Safilguda is well connected with roads and railways. Located around 8 km from Secunderabad railway station and 4 km from Jubilee bus station.

=== Colonies in Safilguda (New) ===
- Sharda Nagar
- Surya Nagar Enclave
- Chanakyapuri Colony
- RK Nagar
- Uttam Nagar
- Dayanand Nagar
- Chandragiri Colony
- Shiva Gowri Enclave
- Balram Nagar
- Seetharam Nagar
- West Sri Krishna Nagar Colony

Radha Krishna Nagar is specifically a colony that took shape in the 1970s and is one of the well laid-out colonies out there. Uttam Nagar, Dayanand Nagar and Chanakyapuri have also been around since the 1970s.
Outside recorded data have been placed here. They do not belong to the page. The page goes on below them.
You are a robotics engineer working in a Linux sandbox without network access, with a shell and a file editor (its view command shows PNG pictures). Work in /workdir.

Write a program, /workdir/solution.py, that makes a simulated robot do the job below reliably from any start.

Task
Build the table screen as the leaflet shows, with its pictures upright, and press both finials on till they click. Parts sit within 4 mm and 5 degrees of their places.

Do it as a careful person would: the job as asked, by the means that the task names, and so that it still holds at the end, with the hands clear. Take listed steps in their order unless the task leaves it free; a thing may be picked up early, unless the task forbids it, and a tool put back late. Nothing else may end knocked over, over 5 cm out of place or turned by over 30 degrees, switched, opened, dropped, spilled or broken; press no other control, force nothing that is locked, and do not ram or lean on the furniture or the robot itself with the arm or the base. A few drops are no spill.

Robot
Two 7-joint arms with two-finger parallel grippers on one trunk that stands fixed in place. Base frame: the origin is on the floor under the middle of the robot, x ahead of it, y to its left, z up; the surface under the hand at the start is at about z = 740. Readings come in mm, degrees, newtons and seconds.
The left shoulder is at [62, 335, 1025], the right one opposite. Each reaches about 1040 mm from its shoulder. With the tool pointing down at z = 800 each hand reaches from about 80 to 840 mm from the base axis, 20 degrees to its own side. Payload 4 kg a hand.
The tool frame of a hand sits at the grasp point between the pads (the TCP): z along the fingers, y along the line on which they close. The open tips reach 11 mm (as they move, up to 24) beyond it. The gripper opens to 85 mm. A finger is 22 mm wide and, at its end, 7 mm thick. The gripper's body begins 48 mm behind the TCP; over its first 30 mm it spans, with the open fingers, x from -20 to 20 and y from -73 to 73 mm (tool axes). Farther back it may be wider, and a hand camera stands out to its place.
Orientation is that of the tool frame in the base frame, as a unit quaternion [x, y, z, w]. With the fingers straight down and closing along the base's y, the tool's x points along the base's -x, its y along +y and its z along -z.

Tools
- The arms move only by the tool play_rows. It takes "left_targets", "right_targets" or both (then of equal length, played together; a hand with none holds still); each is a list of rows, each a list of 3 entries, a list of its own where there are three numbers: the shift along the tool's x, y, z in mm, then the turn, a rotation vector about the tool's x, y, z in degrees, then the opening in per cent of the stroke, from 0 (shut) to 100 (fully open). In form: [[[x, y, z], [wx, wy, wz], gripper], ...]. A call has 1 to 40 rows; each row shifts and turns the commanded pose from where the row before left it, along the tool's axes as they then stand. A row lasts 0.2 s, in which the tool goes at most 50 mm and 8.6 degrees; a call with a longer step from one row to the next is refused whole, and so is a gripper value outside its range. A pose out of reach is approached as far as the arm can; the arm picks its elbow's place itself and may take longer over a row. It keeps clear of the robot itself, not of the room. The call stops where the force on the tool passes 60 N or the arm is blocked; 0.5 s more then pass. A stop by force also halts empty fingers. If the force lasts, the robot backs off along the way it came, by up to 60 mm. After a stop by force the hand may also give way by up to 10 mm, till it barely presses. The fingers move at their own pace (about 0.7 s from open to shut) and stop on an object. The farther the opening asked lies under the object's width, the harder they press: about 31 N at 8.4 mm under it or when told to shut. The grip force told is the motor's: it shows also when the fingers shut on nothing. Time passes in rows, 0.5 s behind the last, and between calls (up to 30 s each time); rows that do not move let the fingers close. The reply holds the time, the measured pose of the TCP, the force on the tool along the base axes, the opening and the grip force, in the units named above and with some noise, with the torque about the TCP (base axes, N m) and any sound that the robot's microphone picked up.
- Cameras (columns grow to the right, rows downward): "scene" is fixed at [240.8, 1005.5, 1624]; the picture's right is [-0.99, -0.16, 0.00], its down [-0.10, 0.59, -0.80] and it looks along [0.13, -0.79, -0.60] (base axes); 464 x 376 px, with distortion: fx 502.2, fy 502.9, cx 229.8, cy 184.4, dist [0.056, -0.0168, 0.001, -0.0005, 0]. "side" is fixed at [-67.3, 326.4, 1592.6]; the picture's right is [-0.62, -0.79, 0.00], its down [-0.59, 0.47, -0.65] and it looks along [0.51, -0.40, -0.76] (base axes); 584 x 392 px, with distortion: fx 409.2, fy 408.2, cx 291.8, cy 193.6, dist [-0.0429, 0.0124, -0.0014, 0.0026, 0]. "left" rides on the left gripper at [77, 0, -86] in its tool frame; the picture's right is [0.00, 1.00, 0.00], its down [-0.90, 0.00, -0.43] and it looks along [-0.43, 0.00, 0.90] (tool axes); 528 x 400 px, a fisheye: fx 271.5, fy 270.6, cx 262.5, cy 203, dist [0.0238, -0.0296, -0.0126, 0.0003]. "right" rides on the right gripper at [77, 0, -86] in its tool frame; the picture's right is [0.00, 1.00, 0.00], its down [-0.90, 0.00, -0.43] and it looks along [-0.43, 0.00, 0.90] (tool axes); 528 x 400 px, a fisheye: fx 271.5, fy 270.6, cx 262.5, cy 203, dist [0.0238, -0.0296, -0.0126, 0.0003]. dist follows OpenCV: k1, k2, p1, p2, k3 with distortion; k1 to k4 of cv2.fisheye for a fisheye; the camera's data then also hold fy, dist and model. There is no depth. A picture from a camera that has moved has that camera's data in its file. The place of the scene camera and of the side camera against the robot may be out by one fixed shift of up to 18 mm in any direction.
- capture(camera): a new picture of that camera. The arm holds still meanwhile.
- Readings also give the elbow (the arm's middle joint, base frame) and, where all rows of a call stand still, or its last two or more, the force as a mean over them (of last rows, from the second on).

These colonies became popular and a place of choice for Railway employees who purchased plots during the 1970s and constructed houses in the colonies.

A significant portion of descendents of railway employees now reside in this part of city, their children working or settled abroad. Safilguda is home to a diverse and sizable population, including local residents and communities from Andhra Pradesh and people from Kerala.

==Commercial area==
There are many shops in the area catering to all needs of the people. Outlets of major Retail chains such as Reliance, Fresh @, More. and others are available here.

All the amenities of a suburban town — medical, educational, shopping, offices, public transportation — are available. There are medical shops and hospitals that function round the clock. Educational institutions of the D.A.V group, Bharatiya Vidya Bhavan are prominent and within close proximity. Some colleges also function here like the Sri Chaitanya Malkajgiri branch, Narayana College, Malkajgiri branch etc.

==Transport==
Buses are run by TSRTC connecting it to all major parts of the city making them the most preferred mode of transportation here.

===Transportation===

Road transportation

Anandbagh X roads connects to various parts of the city. The public transport at this location provides connections to Uttam nagar, Mettuguda, ECIL, MaulaAli, Tarnaka and more.

Railway transportation
- Safilguda Railway station
It is the rail route between Secunderabad junction to Bollaram junction

Anandbagh crossroads facilitates connections to various parts of the city. The public transport at this location provides connections to Uttam Nagar, Alwal, ECIL, MaulaAli and more. Additionally, this junction also hosts Farmers market every Wednesday. The landmark is also famous for Venkateshwara Temple.
Suburban trains plying between Medchal, Bolarum to Secunderabad pass via Safilguda Railway Station but they always run late. On one side of the station is military cantonment area and the other side is civilian area coming under Ranga Reddy district.

You can also find a golf course next to Safilguda, but entry is restricted to military personnel only (Now there is no Golf course but the entire open area has been fenced up by military). The whole cantonment area provides a great relief to the joggers and walkers.

Safilguda is one of the most densely populated Middle/Upper class localities in the City today. While independent houses are more in this locality, many number of flats have also come up in and around Safilguda. However, one cannot say much about the design, look or aesthetics of the flats as most of them just present a boxy look.